My question is, what is a programming language for at this point? As a human programmer, I feel like I would need a way to verify what the machine has written, and programming languages are, by their very nature, the human / machine interface. But they're really only of benefit to the human. This AI could just flip the bits in theory and write machine code. However, how can we easily verify the resulting software? Automated tests? What if we miss something? Will future, AI-written software be a blackbox, or will languages still have their place? If so, will they be a different kind of language to the ones we have now? Will a code-writing AI in 2070 be writing assembly but converting to C for our benefit? Seems unlikely.
So when AI can tease out my clients requirements when they have no clue, or even worse are adamant they know what they need, but are clueless, then I'll be concerned.
And furthermore, try getting regulatory approval in say, the banking or machinery safety sector for a system that you can't explain in detail what it will do for any given circumstance.
This problem of explainability already exists, one of our local banks gave a talk at AI meetup and said they were able to get results with AI/ML that they couldn't roll out because they could not explain adequately to the regulator the exact results it would give in certain circumstances.
I think the wrong question is being asked. Instead of asking "how will a programming language apply," the question should be "how many layers of abstraction are tolerated?"
The amount of abstraction is a kind of cost-benefit analysis. In one scenario, it may be more attractive to forego tooling at a more abstract layer, in favor of using under-girding tooling at a less abstract layer. For example, if a software dev is two or more layers deep in plugins/frameworks/libraries and realizes that working with the stdlib would actually take less time. Or, in your scenario, a company using an AI system to write high-level scripts realizes that working with the high-level scripts directly would actually take less time.

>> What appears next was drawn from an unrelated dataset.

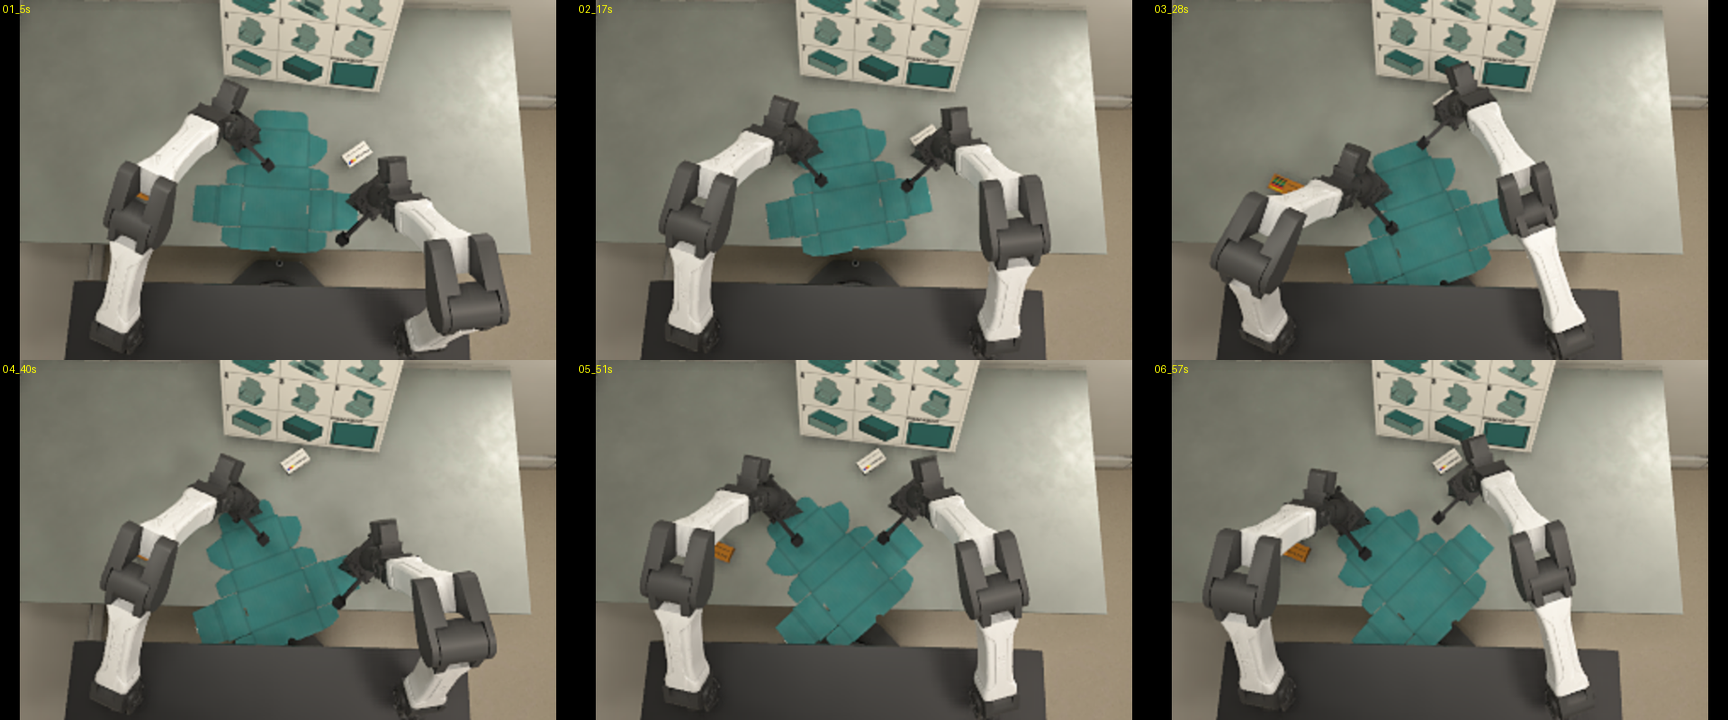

However in another scenario a software dev may realize that abstraction tooling actually saves time versus working "close to the metal." Or, in your scenario, a company may realize that an AI system actually saves time versus having a human write out boilerplate.
> Will a code-writing AI in 2070 be writing assembly... If we're looking into crystal balls for the answer, mine says ~ 50 years is long enough time for drastic changes that don't fit into this conversation at all. But ignoring all that for a minute, the cost-benefit analysis indicates to me that there is plenty of room for bounces and whiplashes. Meaning, a period of lots of AI abstraction, followed by a period of abstraction consolidation/standardization and death.
https://stackoverflow.com/help/gpt-policy
Every step in the evolution of programming has some degree of controversy and I think this is normal. We can read in history books (and maybe first-hand knowledge from a few senior folks on HN) how there was concern about moving from assembly to the first high-level languages. There will probably come a day when AI software is sufficient for common use, though it might take a while.